そんな中、タイツを履かずに生足で登校してくる女子は凄いと思う。ありがたいけど、ってのはナイショで。


「男子集まれー」


どのクラスにもやや活発な女子が1人や2人は居る。朝、教室に入るとそんな元気な子の声が響いており、なんだなんだと呼ばれた男子が顔を上げていた。俺も自分の席に向かいながらその様子を眺めていると何かを配っている様子。
それを見てぴんときた。今日は2月14日だ。


「ほい、川西くんもドーゾ」


俺はクラスに居ると目立ってしまう。

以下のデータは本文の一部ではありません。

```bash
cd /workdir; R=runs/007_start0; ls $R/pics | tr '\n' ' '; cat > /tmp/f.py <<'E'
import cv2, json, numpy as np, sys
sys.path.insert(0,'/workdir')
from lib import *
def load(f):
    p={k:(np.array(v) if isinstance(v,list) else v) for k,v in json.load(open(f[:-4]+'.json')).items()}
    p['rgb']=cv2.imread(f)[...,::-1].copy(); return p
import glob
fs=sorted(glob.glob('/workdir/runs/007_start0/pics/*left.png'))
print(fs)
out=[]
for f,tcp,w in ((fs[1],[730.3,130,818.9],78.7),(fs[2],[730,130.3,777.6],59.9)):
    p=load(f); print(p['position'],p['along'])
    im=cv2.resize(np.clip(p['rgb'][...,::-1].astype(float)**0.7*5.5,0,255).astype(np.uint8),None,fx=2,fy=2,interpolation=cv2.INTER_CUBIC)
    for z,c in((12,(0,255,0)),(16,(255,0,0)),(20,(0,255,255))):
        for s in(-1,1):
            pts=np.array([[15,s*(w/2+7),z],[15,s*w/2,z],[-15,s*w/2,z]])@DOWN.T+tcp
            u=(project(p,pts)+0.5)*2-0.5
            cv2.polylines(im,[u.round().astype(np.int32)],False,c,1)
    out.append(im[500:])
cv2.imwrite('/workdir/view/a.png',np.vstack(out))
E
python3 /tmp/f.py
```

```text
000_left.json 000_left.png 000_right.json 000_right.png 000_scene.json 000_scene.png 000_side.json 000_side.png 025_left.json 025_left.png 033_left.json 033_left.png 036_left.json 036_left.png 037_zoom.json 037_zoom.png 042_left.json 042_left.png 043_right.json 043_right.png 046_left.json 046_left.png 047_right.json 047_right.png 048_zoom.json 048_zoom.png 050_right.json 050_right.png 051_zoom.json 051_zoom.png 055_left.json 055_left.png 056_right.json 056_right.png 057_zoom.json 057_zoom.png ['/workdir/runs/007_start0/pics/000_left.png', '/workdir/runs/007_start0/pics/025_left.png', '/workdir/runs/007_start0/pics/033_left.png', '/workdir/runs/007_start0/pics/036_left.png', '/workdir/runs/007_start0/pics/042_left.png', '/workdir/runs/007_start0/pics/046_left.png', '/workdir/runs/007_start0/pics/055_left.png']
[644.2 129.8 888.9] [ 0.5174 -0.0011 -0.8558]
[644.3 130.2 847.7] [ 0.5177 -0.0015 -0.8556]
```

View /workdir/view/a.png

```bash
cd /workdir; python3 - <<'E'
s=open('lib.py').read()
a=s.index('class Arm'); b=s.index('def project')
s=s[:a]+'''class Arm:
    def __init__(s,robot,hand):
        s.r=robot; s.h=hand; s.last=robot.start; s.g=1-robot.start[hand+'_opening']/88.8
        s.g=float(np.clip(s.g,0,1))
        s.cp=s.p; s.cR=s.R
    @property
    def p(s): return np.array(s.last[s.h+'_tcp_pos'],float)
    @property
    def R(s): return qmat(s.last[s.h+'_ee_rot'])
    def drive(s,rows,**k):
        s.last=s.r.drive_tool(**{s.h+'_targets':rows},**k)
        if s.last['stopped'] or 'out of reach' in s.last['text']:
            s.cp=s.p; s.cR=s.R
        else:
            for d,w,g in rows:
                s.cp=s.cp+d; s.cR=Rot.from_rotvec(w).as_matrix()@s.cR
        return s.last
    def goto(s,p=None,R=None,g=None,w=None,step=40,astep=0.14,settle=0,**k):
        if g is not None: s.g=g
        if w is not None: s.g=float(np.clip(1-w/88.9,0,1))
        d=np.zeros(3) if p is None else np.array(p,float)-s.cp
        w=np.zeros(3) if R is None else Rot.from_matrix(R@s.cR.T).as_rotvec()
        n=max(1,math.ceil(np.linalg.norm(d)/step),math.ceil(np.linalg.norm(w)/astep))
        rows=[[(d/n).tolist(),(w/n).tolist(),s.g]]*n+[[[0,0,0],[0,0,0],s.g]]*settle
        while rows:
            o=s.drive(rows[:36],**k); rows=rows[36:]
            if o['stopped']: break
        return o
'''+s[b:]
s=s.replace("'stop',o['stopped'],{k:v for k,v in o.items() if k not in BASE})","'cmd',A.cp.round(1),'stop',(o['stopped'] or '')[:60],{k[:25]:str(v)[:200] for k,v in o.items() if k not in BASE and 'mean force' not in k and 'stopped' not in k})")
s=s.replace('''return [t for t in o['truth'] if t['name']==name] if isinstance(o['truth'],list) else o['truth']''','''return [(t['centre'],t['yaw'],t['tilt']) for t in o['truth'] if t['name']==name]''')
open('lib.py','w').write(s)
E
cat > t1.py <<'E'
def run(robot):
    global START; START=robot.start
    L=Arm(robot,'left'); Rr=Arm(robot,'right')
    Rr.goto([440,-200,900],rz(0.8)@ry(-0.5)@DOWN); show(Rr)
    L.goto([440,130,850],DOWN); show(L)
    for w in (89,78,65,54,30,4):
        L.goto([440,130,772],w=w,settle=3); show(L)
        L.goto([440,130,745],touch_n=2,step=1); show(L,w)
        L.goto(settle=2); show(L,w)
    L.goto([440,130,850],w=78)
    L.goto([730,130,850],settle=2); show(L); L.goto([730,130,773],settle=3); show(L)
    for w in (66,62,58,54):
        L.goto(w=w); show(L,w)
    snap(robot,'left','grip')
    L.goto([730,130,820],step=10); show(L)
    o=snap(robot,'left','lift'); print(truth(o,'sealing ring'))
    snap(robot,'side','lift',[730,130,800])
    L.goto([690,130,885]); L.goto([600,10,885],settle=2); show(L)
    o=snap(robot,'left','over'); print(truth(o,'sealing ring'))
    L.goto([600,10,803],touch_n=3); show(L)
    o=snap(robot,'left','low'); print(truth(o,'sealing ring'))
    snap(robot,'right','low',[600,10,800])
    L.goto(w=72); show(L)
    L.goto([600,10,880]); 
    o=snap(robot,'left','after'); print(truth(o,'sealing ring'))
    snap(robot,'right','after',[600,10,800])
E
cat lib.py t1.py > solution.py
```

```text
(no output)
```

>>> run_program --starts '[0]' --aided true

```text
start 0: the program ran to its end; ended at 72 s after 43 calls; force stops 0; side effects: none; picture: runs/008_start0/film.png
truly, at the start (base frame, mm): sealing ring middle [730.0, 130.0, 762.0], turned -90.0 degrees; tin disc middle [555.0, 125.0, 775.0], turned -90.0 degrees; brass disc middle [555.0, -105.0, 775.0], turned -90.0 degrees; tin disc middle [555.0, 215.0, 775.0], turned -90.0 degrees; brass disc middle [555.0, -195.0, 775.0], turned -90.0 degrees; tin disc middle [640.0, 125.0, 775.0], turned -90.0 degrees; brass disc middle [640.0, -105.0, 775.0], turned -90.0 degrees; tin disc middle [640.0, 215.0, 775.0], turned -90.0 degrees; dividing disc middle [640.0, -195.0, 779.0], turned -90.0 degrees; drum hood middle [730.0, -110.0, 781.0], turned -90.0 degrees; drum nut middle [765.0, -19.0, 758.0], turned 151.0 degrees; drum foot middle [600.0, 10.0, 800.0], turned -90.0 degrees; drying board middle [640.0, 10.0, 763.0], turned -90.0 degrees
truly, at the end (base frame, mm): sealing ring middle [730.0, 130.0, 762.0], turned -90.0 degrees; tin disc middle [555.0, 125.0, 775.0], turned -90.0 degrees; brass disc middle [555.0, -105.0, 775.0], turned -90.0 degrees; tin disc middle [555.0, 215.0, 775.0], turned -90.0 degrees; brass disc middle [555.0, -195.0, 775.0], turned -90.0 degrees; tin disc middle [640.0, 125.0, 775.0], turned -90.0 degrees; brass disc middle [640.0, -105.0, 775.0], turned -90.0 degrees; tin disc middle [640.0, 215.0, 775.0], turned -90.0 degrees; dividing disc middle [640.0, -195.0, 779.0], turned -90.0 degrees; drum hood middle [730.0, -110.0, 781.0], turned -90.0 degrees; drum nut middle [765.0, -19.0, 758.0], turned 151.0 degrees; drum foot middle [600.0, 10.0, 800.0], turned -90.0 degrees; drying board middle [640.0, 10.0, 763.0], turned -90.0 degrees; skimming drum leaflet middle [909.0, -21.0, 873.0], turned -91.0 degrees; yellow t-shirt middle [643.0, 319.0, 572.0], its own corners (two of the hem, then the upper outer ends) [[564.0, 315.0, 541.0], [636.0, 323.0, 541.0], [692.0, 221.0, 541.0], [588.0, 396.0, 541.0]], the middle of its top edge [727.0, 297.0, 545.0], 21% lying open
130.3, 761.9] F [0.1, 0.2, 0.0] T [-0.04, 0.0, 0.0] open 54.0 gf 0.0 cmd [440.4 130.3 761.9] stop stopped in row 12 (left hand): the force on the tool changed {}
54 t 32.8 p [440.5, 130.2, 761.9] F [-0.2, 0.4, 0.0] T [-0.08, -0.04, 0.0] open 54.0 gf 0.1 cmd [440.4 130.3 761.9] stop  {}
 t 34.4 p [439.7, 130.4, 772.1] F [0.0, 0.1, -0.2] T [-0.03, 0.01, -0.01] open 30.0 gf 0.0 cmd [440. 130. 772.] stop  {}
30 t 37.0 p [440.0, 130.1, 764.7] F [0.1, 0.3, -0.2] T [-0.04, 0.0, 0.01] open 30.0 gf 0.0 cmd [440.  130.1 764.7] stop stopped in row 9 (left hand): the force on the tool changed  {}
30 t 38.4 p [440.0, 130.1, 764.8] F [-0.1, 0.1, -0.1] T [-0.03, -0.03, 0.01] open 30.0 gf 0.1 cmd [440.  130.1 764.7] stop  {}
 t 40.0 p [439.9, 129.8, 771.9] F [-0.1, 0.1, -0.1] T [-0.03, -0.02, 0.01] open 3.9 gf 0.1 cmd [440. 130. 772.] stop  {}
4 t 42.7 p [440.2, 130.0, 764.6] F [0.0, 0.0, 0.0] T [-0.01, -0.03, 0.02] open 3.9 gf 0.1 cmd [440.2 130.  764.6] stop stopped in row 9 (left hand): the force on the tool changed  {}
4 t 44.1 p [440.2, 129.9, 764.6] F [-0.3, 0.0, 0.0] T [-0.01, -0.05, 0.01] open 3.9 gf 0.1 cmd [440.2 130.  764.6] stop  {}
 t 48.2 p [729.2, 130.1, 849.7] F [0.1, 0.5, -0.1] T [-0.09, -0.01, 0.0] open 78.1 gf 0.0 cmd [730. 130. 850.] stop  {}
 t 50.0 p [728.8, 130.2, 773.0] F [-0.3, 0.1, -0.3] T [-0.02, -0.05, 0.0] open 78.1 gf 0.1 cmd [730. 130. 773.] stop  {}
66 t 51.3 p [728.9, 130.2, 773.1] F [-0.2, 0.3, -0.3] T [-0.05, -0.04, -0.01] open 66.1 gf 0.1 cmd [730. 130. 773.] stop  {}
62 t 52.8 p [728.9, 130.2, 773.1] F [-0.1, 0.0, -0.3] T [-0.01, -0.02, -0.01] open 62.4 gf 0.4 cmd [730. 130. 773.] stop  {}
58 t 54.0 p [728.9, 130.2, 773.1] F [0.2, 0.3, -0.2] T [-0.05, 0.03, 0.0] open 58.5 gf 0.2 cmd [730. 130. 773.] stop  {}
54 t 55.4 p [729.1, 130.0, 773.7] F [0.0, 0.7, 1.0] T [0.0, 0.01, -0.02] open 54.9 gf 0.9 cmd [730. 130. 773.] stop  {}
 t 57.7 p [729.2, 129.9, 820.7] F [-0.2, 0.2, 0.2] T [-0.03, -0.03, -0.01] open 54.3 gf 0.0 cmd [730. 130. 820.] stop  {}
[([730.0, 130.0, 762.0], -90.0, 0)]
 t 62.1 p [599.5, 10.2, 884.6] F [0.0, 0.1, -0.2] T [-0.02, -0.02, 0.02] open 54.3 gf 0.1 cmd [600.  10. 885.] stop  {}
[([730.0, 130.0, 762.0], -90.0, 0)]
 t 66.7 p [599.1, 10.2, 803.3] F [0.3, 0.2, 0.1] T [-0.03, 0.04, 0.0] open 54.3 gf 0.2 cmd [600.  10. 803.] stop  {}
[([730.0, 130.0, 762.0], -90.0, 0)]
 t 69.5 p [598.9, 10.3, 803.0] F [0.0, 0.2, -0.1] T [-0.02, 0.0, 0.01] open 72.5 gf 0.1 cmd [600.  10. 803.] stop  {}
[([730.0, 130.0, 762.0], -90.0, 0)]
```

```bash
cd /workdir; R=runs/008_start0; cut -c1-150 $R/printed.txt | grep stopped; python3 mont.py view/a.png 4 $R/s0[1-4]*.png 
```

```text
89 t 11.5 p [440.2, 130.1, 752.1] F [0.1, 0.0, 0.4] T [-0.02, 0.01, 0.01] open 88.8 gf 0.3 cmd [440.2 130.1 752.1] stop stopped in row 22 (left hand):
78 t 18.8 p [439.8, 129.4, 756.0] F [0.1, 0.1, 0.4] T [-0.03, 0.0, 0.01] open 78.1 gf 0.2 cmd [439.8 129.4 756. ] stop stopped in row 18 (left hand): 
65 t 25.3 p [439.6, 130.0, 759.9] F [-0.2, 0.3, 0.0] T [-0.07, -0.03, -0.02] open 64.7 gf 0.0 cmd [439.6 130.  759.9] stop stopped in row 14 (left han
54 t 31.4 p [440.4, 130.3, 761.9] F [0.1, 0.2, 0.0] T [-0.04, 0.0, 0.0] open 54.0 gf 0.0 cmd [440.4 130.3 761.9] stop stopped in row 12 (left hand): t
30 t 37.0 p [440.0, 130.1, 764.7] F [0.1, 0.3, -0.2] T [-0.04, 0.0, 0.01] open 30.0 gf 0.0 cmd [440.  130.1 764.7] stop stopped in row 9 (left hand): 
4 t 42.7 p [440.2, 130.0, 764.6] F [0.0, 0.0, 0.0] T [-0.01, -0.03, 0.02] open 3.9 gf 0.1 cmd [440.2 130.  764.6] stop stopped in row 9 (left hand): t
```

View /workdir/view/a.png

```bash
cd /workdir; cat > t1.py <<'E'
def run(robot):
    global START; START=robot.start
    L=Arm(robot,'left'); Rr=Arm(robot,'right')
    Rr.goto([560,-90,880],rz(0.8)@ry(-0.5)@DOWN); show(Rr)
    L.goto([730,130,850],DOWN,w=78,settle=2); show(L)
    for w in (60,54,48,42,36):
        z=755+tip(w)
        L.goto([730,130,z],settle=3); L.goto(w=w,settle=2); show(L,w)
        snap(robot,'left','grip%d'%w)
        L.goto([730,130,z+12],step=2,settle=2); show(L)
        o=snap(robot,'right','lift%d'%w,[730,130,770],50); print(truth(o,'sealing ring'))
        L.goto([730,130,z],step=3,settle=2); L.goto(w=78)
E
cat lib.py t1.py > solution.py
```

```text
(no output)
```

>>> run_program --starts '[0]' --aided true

一番身長が高いから。なので、自分から声をかけなくても中心にいた女子が俺に気付いて声をかけてきた。


「俺にもくれんの?」
「全員分あるもん。余るくらい!」
「すげえーアリガト」


手のひらにラッピングが乗せられた。暖房で溶けないようにって、チョコレートじゃなくて市販のクッキーとかが何枚か入っている。
朝練で疲れたところだし糖分を摂取できるのはとても有り難い。なんたって寒いし、これから授業に集中しなきゃならないからな。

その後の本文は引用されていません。